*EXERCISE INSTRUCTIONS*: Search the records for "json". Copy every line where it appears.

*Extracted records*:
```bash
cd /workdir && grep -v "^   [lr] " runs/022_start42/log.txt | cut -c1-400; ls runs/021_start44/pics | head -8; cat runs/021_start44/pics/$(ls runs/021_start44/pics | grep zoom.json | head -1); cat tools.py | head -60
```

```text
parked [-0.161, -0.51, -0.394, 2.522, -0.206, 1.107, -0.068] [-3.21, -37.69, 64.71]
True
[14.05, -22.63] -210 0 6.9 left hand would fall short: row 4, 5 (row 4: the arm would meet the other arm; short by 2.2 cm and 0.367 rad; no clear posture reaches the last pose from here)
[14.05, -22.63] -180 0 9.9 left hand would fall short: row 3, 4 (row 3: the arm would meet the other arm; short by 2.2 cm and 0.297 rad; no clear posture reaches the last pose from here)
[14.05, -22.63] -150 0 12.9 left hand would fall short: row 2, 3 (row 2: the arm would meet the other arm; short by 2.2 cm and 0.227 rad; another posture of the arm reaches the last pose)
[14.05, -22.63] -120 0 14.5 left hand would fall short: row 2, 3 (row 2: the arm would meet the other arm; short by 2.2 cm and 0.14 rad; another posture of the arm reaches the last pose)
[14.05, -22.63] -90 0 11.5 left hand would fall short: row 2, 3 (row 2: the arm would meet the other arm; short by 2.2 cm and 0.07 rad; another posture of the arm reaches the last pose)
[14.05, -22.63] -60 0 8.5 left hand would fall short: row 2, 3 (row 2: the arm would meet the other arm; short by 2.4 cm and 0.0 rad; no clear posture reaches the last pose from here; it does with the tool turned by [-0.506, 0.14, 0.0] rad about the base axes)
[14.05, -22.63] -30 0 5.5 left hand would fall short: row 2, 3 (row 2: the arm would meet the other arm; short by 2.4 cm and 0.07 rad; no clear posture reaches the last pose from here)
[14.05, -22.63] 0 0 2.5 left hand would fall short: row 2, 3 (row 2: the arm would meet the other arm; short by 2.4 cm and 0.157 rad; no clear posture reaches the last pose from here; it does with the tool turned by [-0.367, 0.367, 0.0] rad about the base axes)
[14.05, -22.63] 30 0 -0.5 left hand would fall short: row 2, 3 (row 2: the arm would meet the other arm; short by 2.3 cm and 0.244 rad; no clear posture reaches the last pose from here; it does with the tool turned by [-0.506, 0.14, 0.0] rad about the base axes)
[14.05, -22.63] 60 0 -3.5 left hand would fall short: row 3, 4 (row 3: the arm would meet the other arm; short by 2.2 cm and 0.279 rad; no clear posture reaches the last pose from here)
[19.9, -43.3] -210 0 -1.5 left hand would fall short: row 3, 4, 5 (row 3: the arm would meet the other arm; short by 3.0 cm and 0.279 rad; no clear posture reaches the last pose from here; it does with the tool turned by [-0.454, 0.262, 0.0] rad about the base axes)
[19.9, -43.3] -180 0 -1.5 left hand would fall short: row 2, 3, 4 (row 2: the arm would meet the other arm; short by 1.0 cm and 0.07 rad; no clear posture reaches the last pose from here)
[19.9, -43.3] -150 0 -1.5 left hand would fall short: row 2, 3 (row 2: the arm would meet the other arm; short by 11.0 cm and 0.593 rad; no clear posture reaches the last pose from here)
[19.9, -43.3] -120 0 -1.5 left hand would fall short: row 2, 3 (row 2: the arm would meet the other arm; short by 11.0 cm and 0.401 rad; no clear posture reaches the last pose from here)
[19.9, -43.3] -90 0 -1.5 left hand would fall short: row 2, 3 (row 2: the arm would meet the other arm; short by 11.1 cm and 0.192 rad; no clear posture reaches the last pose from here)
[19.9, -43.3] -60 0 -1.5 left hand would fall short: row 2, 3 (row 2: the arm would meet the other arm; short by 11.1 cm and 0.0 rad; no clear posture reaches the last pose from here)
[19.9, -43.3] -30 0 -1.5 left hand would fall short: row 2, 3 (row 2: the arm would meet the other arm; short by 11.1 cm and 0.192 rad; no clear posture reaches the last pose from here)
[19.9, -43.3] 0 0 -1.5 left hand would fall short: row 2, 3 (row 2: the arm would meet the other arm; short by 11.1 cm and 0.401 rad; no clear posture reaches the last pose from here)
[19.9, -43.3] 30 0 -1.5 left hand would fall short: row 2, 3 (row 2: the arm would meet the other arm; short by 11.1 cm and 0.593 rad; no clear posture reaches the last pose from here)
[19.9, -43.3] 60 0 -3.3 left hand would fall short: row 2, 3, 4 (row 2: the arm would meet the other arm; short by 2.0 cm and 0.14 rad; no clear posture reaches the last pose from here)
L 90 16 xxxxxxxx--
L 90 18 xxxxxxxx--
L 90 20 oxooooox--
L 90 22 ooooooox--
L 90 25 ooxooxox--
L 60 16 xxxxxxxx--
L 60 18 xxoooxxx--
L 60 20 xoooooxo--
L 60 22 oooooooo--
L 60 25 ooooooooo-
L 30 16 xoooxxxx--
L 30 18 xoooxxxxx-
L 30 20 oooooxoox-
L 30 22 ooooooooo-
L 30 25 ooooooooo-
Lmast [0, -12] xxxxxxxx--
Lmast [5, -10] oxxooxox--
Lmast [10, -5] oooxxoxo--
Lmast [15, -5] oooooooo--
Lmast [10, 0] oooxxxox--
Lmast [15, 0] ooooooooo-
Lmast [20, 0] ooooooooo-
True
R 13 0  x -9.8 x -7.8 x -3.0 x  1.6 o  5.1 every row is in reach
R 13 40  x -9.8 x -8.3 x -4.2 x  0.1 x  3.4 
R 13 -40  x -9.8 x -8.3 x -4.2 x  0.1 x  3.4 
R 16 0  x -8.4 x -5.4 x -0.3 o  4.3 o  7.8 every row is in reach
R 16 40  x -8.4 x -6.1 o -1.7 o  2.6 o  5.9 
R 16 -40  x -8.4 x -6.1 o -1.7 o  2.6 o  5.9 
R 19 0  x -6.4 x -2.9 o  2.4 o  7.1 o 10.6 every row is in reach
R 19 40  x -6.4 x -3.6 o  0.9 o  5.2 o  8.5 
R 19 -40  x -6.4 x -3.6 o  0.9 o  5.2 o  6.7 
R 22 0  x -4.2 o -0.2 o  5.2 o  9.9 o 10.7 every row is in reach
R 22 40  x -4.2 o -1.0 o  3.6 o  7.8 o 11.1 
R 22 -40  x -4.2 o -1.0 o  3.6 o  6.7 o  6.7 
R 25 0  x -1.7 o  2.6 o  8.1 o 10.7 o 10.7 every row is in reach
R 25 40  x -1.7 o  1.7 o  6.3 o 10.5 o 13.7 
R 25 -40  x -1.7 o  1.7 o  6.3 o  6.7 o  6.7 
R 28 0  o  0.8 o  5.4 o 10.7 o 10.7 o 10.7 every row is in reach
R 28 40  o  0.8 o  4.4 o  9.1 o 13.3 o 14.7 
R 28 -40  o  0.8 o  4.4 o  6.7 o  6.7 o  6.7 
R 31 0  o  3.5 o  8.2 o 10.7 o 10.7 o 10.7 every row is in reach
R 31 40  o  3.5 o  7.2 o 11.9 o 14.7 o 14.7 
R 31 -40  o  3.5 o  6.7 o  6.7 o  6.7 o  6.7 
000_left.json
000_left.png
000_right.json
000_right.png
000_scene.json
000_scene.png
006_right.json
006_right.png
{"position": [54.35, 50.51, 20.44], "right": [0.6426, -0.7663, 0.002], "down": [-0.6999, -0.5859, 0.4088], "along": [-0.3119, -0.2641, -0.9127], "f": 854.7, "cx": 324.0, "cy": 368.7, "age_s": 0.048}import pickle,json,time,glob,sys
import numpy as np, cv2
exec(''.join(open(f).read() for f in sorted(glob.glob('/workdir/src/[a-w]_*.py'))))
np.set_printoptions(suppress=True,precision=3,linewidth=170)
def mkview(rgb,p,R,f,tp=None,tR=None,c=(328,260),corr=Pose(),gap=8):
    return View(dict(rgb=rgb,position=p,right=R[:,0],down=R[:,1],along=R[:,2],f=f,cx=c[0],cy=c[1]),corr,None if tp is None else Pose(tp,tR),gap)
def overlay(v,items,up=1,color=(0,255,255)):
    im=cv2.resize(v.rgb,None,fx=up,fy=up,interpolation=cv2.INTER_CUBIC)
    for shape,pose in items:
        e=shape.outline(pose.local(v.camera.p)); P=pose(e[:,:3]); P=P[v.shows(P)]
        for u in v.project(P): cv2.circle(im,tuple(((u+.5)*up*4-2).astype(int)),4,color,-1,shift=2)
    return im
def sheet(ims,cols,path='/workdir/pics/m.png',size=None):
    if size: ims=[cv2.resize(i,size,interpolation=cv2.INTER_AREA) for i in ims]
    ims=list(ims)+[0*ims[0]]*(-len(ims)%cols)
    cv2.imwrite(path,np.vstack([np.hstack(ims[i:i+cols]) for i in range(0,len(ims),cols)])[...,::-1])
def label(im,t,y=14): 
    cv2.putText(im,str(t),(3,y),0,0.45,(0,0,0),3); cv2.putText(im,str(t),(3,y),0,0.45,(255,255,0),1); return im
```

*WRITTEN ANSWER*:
cd /workdir && grep -v "^   [lr] " runs/022_start42/log.txt | cut -c1-400; ls runs/021_start44/pics | head -8; cat runs/021_start44/pics/$(ls runs/021_start44/pics | grep zoom.json | head -1); cat tools.py | head -60
000_left.json
000_right.json
000_scene.json
006_right.json
{"position": [54.35, 50.51, 20.44], "right": [0.6426, -0.7663, 0.002], "down": [-0.6999, -0.5859, 0.4088], "along": [-0.3119, -0.2641, -0.9127], "f": 854.7, "cx": 324.0, "cy": 368.7, "age_s": 0.048}import pickle,json,time,glob,sys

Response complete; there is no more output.